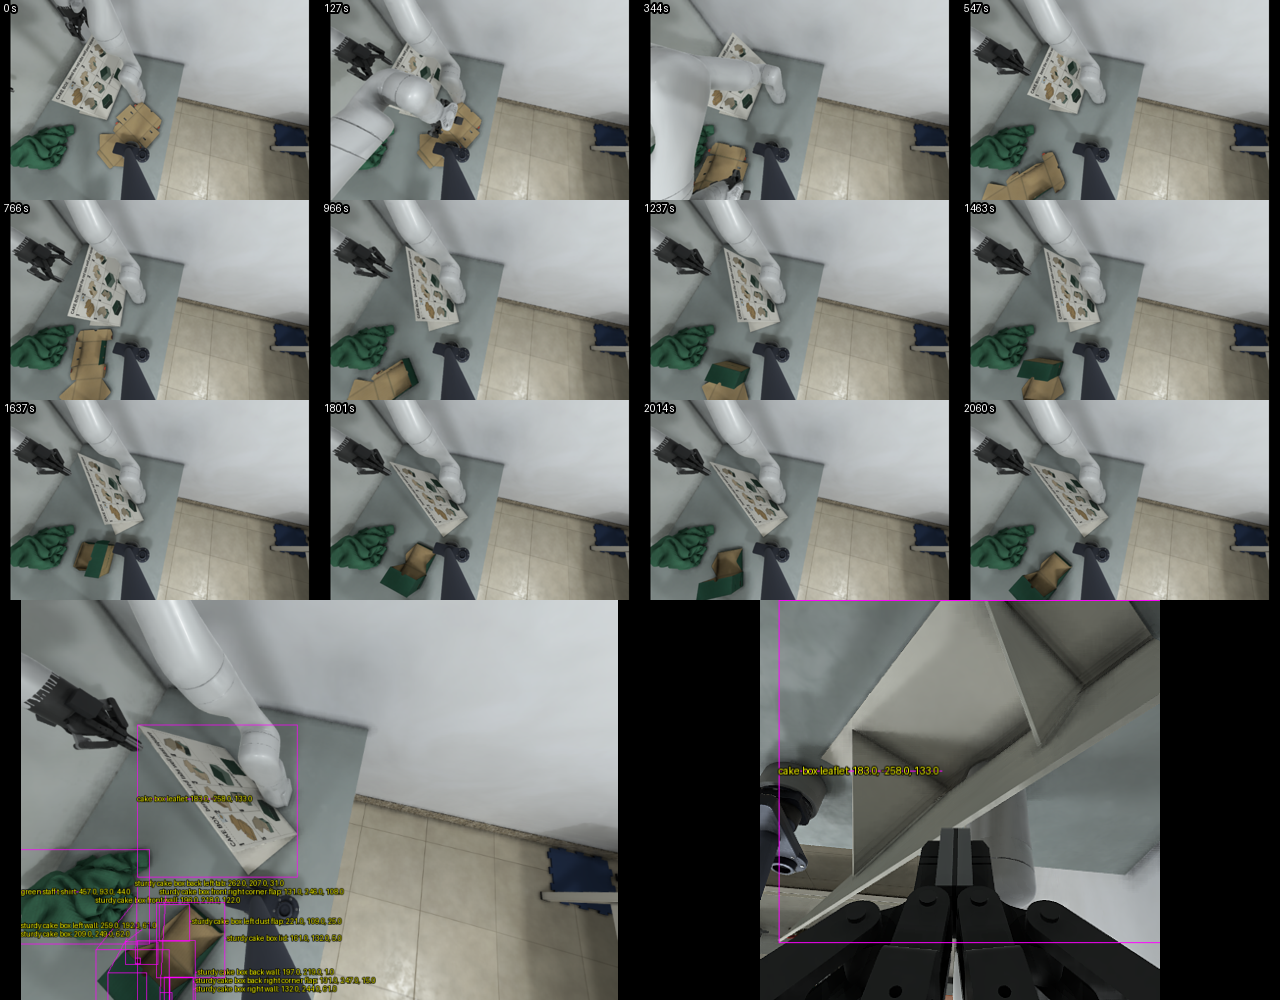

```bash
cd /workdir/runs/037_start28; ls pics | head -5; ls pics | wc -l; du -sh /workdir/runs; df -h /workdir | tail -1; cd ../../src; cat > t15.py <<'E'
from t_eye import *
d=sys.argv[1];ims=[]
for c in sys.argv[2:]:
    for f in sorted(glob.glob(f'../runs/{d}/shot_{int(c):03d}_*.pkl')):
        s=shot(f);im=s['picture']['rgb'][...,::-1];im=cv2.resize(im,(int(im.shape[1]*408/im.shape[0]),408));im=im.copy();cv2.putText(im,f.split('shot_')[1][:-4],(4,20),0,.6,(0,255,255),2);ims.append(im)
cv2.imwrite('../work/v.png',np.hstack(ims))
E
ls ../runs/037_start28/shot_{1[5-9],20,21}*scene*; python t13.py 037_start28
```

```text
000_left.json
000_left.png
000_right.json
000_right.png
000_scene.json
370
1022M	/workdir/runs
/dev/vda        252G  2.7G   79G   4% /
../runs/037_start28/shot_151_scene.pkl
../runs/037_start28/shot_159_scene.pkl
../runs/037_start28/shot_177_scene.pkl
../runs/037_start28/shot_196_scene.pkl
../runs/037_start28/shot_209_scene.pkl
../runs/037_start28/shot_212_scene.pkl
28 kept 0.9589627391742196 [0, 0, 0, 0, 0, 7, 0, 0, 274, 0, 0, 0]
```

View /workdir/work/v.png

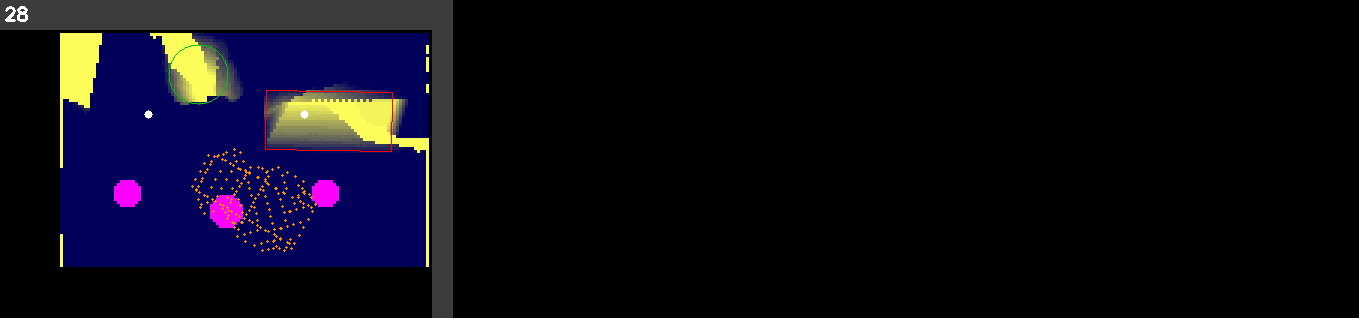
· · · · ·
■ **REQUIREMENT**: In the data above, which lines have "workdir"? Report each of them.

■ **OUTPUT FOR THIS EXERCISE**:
cd /workdir/runs/037_start28; ls pics | head -5; ls pics | wc -l; du -sh /workdir/runs; df -h /workdir | tail -1; cd ../../src; cat > t15.py <<'E'
1022M	/workdir/runs
View /workdir/work/v.png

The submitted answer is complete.